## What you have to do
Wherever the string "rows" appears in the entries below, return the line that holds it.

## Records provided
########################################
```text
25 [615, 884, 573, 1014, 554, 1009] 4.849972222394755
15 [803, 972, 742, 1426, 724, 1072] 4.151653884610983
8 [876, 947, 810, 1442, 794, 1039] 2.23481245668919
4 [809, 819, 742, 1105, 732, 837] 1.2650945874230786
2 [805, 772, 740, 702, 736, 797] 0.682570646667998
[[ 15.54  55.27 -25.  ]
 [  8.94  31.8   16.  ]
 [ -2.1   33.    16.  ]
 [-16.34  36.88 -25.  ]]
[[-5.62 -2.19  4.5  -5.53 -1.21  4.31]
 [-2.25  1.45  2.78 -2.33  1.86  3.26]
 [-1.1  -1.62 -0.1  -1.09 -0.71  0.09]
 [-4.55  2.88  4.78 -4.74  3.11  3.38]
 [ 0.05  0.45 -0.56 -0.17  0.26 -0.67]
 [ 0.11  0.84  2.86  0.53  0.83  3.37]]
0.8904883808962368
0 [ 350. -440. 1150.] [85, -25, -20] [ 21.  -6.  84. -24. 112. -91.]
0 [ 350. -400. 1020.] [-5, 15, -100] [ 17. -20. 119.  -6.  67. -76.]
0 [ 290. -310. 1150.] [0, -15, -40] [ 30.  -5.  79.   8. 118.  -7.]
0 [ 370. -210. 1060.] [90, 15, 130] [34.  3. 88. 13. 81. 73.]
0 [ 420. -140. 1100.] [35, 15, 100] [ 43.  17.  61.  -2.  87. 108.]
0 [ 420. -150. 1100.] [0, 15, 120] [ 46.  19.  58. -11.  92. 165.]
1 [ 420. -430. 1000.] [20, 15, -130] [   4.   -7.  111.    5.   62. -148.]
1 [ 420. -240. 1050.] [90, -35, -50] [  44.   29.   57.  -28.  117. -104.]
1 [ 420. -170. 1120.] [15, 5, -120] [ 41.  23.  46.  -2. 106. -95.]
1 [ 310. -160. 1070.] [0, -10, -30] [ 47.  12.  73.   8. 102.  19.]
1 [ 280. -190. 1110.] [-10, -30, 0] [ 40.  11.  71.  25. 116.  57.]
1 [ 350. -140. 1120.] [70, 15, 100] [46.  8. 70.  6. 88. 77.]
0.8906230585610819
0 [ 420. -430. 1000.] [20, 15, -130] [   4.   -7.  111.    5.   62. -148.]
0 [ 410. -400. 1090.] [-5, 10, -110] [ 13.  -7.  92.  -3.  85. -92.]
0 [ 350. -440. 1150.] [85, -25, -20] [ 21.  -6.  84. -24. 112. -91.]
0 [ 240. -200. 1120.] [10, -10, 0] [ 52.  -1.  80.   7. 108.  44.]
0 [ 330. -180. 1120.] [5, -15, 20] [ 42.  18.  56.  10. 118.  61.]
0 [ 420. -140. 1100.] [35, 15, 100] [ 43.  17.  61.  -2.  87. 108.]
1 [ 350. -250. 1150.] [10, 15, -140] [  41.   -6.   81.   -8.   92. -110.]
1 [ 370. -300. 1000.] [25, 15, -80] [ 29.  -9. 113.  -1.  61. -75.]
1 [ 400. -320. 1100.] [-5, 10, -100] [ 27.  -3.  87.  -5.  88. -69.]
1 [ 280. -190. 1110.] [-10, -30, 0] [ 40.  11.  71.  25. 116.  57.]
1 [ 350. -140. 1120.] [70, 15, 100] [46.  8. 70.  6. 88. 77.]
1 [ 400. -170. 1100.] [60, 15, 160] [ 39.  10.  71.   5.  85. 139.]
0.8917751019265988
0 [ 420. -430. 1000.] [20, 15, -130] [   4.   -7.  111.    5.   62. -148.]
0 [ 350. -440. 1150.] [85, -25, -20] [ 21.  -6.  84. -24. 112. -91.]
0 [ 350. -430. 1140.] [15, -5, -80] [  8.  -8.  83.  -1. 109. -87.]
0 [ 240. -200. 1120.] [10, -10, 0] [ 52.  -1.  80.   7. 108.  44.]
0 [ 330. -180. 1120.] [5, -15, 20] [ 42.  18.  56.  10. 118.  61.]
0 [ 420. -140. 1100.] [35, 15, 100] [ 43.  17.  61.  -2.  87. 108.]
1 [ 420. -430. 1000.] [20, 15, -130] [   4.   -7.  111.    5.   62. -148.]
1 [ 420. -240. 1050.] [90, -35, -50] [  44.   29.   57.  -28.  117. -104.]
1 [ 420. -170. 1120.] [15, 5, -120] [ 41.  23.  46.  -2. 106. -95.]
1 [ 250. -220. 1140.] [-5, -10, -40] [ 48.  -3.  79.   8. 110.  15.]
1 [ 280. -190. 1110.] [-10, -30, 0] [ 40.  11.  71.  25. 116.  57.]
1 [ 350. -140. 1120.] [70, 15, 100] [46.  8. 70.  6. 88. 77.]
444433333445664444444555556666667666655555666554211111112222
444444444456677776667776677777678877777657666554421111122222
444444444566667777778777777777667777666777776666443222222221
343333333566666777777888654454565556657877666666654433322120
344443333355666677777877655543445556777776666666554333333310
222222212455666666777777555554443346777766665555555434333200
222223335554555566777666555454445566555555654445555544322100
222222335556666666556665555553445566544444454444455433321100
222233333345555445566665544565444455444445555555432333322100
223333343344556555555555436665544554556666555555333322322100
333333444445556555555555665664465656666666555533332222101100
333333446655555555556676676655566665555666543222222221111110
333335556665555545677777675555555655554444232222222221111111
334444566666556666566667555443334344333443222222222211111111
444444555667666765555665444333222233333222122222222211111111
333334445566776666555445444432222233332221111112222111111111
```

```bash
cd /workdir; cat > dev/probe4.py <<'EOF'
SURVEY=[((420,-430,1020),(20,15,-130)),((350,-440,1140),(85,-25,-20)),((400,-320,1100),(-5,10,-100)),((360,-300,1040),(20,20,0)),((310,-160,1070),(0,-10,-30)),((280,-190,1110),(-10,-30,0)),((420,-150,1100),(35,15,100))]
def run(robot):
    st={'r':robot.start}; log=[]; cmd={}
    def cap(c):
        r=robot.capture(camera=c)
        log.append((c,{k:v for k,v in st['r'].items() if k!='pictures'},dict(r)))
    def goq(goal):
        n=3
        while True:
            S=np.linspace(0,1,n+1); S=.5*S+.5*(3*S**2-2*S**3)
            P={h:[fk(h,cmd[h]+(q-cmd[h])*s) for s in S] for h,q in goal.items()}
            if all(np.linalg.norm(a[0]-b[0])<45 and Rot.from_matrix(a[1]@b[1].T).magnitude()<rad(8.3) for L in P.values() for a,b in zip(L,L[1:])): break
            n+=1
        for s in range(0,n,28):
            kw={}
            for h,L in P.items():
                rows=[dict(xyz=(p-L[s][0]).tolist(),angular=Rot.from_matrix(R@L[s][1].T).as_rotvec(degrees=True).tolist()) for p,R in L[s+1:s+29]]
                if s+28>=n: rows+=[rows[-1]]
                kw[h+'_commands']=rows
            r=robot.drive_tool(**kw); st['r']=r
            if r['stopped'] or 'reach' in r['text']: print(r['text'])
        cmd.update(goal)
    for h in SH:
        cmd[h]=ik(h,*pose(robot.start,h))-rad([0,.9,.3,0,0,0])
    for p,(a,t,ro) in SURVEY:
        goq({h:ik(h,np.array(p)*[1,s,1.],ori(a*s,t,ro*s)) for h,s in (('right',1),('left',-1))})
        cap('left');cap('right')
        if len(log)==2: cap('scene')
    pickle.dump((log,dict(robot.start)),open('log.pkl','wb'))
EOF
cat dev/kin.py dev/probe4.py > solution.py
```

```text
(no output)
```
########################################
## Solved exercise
                rows=[dict(xyz=(p-L[s][0]).tolist(),angular=Rot.from_matrix(R@L[s][1].T).as_rotvec(degrees=True).tolist()) for p,R in L[s+1:s+29]]
                if s+28>=n: rows+=[rows[-1]]
                kw[h+'_commands']=rows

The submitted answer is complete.